In dealing with parents and some staff members who refuse to follow the decisions of the board, again, look to your already established policies. In a non-pandemic year, what does your district do when a student is insubordinate or practicing unsafe behavior? How is the management supposed to deal with insubordinate teachers in a non-pandemic year? Relying on these already established policies can help provide you with the language that will get you through. There are a lot of threats about protesting the rules by outright refusing to wear masks. Disobedience comes with consequences, whether it’s non-violent civil disobedience or the screaming and yelling we are seeing from some parents. Districts have policies established so that they can do the work of education without disruption. I really hope in my district, parents and students go the non-violent civil disobedience route and that our district stands firm in their convictions.

Community members, make sure that your boards are directing their management to administer the policies as established. Those policies are in many ways a promise to the community that the district will act in particular ways to keep kids safe and in a nurturing educational environment. I know so many parents are worried about the safety of all children on the first days of school in our district, especially with the rhetoric online and some of the bullying behavior of some parents. Connect with your school boards and administrators and tell them your expectations for following the policies established long before the pandemic. Quite literally that’s why they are there, to guide us on what to do in uncertain times.

Grace and Creativity

Let’s be honest. This pandemic and political atmosphere has got folks doing and saying things that they would never have thought about three years ago. Sure, some folks are just feeling emboldened to share a suppressed ideology, but we know a lot of people who are just getting sucked into the rhetoric. Folks who I would have been able to have a rational conversation with two years ago are in many ways unrecognizable. How can we help these neighbors come back to the place where they are interested in looking out for each other and the community, again?

There is a coordinated effort to dismantle public education in New Hampshire. It’s not a secret for those of us who follow education policy. Vouchers, Prenda, the unwillingness of the Commissioner of Education or the Governor to issue a mask mandate, “divisive concepts” language in our budget are all tools being employed in this dismantling plan.
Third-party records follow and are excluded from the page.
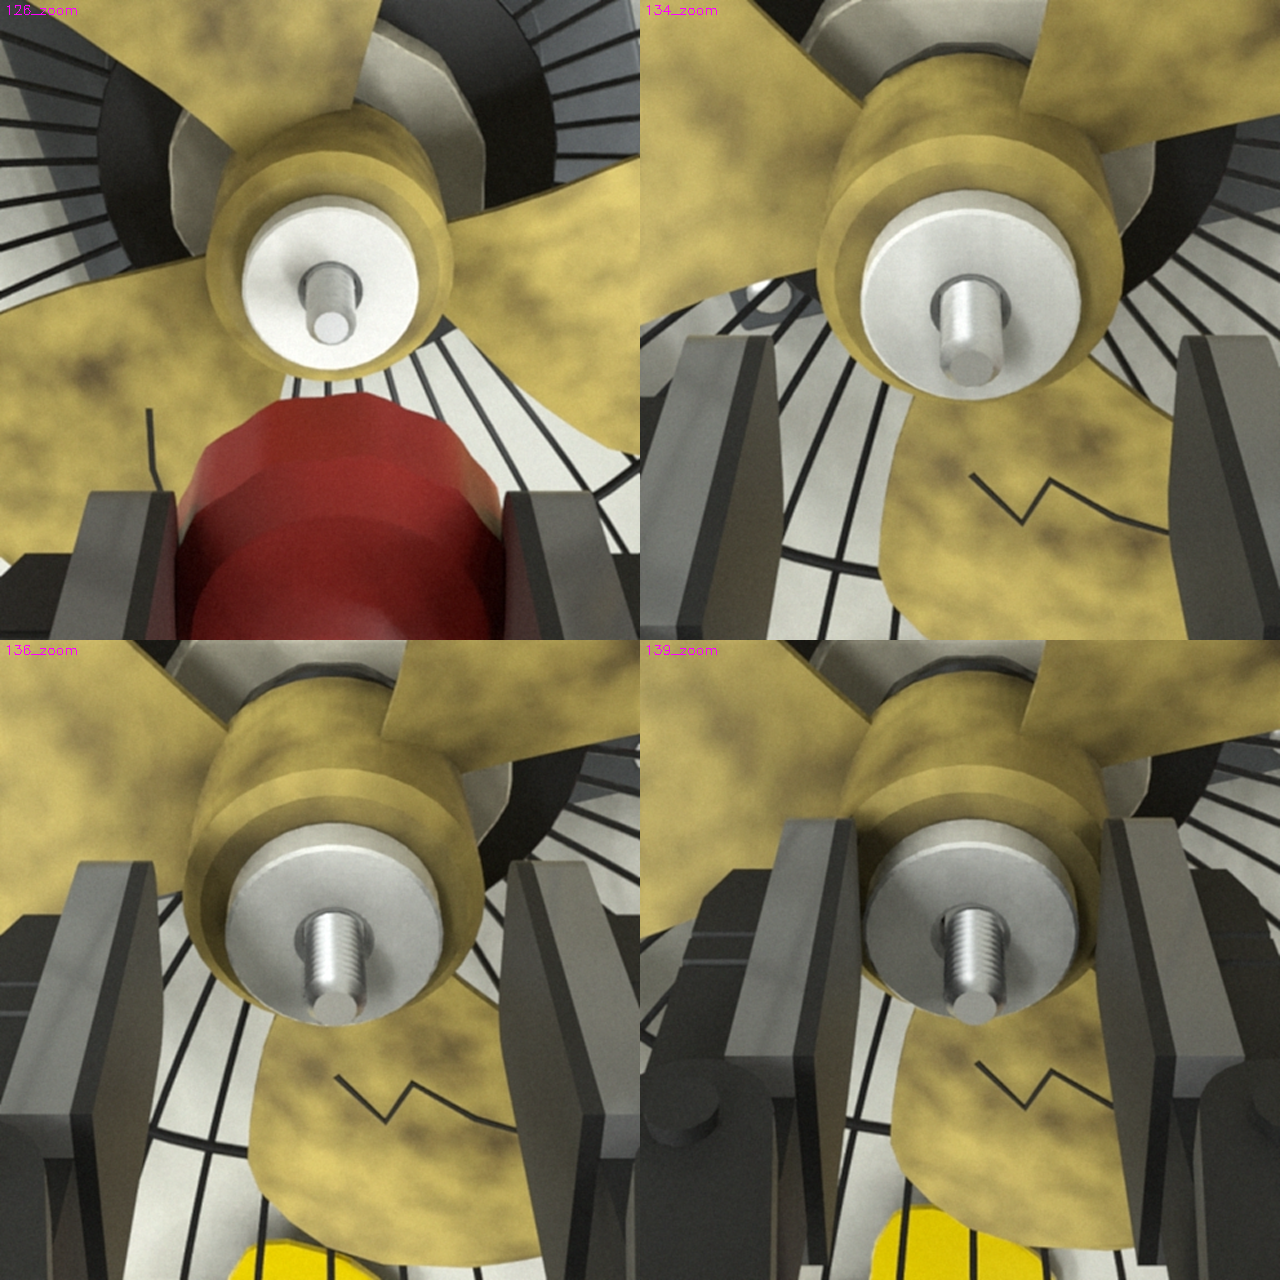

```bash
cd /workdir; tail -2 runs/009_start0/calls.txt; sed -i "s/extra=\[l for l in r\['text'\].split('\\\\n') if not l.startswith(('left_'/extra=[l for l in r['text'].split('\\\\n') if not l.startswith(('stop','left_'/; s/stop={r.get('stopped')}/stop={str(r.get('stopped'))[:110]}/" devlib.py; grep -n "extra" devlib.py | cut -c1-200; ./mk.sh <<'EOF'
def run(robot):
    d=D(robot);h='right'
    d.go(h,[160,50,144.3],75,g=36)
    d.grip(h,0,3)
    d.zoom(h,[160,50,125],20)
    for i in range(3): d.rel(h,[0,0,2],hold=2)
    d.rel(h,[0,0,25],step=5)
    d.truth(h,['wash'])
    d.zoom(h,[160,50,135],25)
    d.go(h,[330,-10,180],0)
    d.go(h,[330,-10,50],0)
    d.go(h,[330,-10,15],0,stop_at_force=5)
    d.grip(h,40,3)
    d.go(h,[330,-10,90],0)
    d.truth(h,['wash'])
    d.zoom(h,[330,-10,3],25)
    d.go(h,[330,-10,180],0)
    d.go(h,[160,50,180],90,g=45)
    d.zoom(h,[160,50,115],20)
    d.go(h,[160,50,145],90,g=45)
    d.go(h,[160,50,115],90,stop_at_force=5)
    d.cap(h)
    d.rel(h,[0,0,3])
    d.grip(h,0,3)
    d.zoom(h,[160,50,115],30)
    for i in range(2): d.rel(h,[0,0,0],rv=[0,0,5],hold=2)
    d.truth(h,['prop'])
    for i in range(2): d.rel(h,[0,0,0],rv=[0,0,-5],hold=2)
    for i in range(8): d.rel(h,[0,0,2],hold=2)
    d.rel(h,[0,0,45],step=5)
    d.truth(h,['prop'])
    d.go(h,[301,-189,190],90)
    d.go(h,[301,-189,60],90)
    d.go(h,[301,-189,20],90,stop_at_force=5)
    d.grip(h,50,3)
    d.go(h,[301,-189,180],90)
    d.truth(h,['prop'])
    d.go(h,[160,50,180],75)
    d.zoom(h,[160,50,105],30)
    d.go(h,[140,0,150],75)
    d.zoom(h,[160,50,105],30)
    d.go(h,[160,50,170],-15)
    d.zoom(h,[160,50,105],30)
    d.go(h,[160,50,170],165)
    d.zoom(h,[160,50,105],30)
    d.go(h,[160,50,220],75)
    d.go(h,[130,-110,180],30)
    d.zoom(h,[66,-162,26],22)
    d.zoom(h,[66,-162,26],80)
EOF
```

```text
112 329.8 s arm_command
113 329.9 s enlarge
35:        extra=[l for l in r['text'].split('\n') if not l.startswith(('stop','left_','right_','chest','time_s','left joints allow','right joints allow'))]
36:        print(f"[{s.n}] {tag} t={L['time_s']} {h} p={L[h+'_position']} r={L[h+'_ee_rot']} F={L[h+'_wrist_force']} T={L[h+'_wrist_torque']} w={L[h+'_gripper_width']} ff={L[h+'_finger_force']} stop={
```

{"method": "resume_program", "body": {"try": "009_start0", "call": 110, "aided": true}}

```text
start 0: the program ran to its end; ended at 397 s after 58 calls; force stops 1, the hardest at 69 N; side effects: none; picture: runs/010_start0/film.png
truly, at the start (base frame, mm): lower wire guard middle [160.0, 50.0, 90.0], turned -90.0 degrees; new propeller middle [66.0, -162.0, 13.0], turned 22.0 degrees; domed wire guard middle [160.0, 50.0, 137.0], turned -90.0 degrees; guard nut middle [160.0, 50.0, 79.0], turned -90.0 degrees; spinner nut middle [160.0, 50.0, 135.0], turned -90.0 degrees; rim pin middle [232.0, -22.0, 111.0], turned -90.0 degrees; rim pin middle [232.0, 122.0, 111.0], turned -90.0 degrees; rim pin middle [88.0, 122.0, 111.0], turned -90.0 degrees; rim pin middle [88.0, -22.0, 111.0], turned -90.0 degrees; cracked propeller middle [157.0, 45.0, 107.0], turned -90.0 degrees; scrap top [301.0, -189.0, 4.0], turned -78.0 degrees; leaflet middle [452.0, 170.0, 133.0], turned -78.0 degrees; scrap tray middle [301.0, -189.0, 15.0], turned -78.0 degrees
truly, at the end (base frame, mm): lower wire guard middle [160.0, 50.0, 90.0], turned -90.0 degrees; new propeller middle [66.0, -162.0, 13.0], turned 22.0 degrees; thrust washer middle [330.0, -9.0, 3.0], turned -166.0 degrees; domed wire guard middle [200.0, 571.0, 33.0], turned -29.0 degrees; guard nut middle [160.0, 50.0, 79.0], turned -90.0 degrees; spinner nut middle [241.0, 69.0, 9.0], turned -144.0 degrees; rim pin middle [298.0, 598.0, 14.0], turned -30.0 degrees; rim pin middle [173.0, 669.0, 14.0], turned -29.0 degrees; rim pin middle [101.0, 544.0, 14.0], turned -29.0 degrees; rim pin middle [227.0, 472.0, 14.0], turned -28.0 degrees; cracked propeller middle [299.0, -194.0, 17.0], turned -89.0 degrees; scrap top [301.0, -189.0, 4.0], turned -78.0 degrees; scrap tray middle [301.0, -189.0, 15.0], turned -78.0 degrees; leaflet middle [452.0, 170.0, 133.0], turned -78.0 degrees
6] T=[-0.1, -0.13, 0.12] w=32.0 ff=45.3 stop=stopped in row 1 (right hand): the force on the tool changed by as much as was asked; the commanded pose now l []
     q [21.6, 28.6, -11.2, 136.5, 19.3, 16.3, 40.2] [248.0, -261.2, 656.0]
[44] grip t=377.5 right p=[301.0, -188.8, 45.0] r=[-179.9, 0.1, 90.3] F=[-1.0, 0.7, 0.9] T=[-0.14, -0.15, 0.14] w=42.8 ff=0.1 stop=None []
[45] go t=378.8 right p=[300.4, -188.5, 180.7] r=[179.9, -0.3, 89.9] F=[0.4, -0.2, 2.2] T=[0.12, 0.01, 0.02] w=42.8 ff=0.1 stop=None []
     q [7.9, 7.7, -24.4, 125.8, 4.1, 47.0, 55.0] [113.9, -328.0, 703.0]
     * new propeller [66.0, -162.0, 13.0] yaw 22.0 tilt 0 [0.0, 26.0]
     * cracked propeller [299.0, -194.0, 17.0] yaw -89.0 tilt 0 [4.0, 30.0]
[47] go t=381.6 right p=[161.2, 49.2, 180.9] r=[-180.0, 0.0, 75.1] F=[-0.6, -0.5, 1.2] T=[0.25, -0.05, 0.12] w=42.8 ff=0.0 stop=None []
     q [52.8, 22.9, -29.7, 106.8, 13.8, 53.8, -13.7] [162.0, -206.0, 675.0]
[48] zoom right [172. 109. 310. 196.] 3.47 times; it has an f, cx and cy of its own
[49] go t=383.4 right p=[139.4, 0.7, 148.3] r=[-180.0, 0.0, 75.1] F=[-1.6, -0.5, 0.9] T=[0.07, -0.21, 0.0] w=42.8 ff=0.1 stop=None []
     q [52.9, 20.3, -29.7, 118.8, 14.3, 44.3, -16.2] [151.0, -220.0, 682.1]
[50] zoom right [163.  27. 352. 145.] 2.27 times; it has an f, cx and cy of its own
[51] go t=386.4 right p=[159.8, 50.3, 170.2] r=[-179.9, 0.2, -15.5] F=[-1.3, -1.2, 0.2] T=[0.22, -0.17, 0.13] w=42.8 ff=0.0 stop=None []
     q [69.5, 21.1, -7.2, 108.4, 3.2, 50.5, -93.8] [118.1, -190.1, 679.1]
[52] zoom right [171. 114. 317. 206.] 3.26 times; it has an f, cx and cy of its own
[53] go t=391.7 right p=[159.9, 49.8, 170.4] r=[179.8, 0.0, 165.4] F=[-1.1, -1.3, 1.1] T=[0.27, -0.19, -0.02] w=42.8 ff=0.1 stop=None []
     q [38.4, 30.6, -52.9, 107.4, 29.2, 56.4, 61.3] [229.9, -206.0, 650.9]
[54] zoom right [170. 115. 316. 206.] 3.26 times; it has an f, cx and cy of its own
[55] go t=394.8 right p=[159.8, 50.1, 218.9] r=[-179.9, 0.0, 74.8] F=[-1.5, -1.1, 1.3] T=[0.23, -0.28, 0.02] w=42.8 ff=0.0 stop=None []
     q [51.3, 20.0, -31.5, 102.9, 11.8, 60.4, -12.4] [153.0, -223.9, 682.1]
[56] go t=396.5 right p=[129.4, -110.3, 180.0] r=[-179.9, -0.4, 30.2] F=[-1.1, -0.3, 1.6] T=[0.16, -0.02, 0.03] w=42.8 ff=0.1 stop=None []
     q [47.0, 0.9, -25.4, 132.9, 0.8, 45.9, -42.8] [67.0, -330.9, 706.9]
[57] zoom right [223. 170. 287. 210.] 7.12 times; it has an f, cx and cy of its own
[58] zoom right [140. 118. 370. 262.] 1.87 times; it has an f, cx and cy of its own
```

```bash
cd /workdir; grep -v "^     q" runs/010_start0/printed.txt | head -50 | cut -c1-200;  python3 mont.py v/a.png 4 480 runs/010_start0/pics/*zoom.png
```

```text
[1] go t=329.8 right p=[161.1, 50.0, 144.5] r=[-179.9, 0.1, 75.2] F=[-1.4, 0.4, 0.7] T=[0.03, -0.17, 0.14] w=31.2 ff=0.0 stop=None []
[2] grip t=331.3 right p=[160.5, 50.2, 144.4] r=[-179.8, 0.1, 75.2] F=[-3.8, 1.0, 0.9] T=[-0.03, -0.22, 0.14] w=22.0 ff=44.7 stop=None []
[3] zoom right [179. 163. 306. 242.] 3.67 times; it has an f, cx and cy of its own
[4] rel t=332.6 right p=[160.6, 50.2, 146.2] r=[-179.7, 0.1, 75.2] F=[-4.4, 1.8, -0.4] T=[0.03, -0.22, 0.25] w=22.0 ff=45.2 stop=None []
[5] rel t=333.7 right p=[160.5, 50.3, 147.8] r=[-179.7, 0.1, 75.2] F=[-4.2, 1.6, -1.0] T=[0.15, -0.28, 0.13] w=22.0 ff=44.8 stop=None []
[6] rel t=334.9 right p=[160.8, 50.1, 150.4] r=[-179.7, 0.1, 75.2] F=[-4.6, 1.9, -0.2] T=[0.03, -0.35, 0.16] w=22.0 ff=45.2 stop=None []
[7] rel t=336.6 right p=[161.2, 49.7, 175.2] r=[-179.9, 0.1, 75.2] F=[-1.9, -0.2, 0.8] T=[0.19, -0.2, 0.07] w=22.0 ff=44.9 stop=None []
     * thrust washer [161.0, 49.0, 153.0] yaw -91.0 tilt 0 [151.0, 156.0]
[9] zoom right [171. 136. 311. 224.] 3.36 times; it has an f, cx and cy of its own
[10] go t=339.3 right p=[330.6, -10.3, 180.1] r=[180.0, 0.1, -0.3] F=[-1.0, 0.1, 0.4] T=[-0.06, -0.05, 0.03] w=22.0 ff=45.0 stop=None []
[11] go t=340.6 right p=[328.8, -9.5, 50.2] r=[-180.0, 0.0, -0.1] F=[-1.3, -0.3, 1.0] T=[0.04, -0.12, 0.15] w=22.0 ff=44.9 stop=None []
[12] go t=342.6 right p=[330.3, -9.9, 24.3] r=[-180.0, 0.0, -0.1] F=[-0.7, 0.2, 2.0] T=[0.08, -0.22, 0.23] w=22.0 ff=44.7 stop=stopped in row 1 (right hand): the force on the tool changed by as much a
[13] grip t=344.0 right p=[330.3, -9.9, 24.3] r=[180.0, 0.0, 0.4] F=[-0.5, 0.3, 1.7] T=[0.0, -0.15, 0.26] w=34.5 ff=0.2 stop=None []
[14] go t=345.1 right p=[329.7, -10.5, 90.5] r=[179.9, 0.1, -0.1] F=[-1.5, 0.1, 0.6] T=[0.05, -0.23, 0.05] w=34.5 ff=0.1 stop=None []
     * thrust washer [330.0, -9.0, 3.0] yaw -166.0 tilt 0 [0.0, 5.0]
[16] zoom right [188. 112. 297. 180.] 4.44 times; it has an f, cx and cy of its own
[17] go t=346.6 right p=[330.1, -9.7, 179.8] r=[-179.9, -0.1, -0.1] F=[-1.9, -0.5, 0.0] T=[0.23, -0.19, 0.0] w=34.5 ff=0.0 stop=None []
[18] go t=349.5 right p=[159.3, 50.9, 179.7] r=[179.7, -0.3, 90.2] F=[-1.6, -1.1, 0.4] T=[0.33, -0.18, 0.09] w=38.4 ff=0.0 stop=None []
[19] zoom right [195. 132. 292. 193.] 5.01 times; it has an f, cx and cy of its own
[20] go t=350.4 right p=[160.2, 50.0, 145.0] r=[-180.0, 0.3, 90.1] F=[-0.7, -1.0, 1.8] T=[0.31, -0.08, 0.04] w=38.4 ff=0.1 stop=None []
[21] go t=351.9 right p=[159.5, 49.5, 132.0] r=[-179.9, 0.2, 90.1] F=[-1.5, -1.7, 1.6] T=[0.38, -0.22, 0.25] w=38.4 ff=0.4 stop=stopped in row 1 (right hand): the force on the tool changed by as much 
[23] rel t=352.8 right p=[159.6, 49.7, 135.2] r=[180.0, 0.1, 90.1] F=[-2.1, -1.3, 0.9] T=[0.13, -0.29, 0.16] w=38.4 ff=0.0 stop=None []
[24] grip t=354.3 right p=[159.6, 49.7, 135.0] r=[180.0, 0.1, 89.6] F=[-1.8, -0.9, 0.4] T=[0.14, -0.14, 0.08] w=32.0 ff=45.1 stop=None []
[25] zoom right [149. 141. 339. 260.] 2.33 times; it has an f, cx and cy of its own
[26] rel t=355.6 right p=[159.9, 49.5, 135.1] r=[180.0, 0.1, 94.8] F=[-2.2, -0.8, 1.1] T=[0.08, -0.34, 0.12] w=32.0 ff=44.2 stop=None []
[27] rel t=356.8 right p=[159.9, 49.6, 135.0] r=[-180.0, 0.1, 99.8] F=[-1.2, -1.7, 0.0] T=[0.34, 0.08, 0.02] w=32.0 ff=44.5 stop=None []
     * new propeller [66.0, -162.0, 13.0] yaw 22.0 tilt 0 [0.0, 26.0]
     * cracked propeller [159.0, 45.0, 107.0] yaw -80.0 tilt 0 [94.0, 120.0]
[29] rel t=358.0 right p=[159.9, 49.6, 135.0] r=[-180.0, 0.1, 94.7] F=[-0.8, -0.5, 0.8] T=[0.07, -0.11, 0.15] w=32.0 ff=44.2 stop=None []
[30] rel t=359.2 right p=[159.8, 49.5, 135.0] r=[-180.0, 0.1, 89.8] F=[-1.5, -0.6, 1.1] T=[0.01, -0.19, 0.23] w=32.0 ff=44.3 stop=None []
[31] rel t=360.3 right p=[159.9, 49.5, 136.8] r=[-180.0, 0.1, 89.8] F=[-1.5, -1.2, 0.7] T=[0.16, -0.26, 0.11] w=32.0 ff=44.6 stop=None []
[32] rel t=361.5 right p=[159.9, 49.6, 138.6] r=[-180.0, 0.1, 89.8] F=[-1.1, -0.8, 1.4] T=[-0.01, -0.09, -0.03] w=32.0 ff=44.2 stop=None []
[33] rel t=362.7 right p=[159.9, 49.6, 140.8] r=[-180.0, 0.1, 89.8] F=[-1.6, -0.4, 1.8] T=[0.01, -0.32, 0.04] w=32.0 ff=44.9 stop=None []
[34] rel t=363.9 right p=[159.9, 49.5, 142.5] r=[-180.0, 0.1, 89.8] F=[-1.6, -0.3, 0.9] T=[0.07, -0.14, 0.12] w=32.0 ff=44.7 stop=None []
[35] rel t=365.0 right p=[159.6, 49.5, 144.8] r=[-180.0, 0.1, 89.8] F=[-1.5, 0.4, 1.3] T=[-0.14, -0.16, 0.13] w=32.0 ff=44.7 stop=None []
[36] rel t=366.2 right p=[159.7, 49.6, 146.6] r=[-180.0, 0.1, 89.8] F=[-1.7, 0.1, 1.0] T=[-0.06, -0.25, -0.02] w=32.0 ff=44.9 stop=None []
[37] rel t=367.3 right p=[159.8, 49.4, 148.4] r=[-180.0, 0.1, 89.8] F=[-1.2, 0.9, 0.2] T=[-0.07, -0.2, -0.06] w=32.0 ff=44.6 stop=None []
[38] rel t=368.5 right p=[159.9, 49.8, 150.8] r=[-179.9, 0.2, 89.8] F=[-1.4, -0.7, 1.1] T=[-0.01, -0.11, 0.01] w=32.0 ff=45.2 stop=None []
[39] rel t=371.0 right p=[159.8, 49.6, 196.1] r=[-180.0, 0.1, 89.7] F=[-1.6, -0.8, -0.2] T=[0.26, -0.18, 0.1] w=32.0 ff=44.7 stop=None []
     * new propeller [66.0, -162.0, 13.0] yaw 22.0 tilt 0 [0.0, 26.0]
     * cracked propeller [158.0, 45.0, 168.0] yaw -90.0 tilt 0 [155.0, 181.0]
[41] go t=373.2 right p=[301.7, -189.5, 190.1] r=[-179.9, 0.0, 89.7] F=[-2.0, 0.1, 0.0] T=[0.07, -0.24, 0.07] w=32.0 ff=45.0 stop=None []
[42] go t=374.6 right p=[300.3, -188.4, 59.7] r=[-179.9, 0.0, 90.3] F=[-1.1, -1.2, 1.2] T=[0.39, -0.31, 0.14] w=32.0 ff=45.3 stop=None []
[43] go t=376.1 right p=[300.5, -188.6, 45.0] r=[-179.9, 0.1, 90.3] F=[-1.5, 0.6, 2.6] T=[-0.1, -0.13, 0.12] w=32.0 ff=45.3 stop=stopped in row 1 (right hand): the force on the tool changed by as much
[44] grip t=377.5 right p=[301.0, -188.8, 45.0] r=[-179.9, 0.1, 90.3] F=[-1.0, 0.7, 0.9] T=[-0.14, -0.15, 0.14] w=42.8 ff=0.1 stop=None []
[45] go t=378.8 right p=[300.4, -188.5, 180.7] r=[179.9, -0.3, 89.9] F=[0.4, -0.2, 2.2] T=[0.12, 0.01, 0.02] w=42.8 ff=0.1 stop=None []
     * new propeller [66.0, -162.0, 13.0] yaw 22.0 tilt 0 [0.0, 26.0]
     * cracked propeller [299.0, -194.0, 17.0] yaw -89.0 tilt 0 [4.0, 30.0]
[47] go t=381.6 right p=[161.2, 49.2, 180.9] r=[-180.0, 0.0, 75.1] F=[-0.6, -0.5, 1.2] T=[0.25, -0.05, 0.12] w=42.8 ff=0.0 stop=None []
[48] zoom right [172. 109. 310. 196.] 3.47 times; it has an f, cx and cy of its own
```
So many of those who are getting sucked into anti-public safety movements or “divisive concepts” deceptions are being used as pawns. Know that about them and in your interactions extend Grace and Patience. That is the leadership that we need right now, an understanding of what is happening so that we can bring community together, rather than let those sowing division to win.

Final piece of advice, be creative. If we know the end game is to disrupt public school so it will not survive, then we need to be creative to counteract these attacks. Educating the public is number one, and then once folks know what is happening, solutions will follow. Superintendents and boards just need to ask those community members who love public schools for a little help. No one must go it alone; that is what community is for.

Community members, reach out to your schools. Let them know you’re rooting for their survival.